If what stayed with you from Goliath was the brutal divide between Earthbound survivors and the returning spacers snapping up land—along with the street-level grind of securing food, water, and shelter—then Parable of the Sower will resonate. Lauren Olamina’s trek past walled enclaves and predatory opportunists mirrors those New Haven scenes where neighborhoods are priced out and policed, yet she gathers a fragile community from the ruins, much like the improvised families you saw forming on Earth.
In Goliath, the spacers’ return to Earth feels like a new wave of colonization—shopping for neighborhoods, importing prefab tech, and imposing tastes on those who never left.
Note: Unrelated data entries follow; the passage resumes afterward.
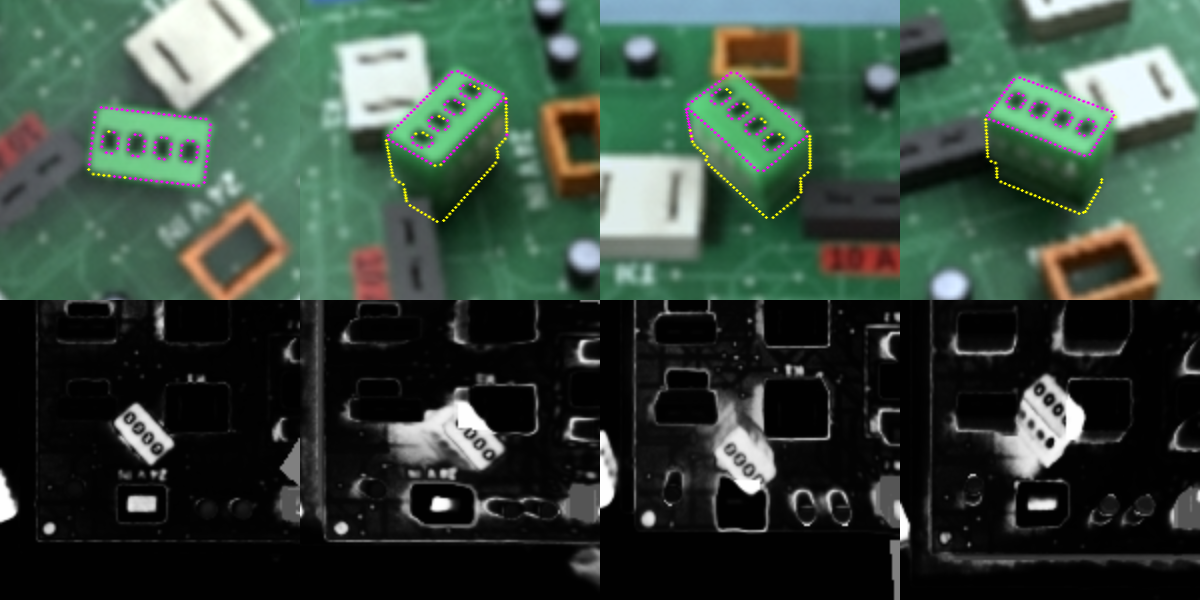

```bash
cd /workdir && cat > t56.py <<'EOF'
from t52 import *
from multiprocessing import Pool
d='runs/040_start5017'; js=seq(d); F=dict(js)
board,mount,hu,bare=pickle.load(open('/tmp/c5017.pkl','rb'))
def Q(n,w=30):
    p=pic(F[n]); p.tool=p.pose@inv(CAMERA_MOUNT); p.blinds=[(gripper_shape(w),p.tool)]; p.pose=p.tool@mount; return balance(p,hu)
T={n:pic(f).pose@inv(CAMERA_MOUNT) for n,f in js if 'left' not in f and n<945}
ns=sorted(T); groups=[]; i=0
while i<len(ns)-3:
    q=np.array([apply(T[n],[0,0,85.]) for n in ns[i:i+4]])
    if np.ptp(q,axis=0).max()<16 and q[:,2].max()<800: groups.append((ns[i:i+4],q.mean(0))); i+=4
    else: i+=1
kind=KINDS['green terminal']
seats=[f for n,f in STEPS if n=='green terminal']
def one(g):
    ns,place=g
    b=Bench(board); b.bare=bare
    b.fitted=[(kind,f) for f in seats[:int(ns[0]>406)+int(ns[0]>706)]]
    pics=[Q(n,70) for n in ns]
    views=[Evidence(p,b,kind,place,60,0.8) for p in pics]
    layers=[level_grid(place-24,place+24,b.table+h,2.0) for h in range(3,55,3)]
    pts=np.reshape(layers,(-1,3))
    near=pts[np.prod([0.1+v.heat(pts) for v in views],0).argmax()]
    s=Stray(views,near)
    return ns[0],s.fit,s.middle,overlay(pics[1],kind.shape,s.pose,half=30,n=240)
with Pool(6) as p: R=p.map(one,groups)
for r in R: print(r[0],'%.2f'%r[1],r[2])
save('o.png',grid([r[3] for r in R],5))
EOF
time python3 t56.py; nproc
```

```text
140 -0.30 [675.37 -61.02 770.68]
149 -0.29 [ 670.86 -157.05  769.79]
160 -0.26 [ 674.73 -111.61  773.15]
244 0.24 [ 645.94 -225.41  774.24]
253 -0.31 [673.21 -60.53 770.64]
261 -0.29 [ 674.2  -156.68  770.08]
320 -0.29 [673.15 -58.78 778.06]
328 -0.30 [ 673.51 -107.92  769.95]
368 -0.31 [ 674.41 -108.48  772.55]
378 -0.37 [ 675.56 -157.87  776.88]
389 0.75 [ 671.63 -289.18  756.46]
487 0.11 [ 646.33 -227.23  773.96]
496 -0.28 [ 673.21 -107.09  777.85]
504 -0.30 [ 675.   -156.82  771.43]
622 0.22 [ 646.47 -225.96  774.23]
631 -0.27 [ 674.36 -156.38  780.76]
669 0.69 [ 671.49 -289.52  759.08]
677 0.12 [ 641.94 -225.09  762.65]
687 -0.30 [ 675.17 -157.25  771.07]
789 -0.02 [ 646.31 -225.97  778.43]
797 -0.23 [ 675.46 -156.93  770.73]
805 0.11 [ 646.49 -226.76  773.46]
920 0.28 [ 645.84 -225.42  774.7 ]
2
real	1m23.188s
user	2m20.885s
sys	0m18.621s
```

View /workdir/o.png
Le Guin’s novella sharpens that dynamic: human settlers strip a forest world for resources while the Athsheans resist. If the uneasy power plays, cultural erasure, and pushback you saw on those Connecticut streets intrigued you, this story’s confrontation over whose home it really is will hit the same nerve.
You gravitated to Goliath’s human-scale focus—workers salvaging bricks, tenants holding on as wealthier returnees transform their blocks—more than to gadgets or techno-fixes. On Such a Full Sea brings that same soft-SF attention to people and place: following Fan’s journey out of a labor settlement, it explores precarious work, gated privilege, and the stories communities tell about themselves, echoing the everyday survival and quiet defiance that powered those Earthbound chapters.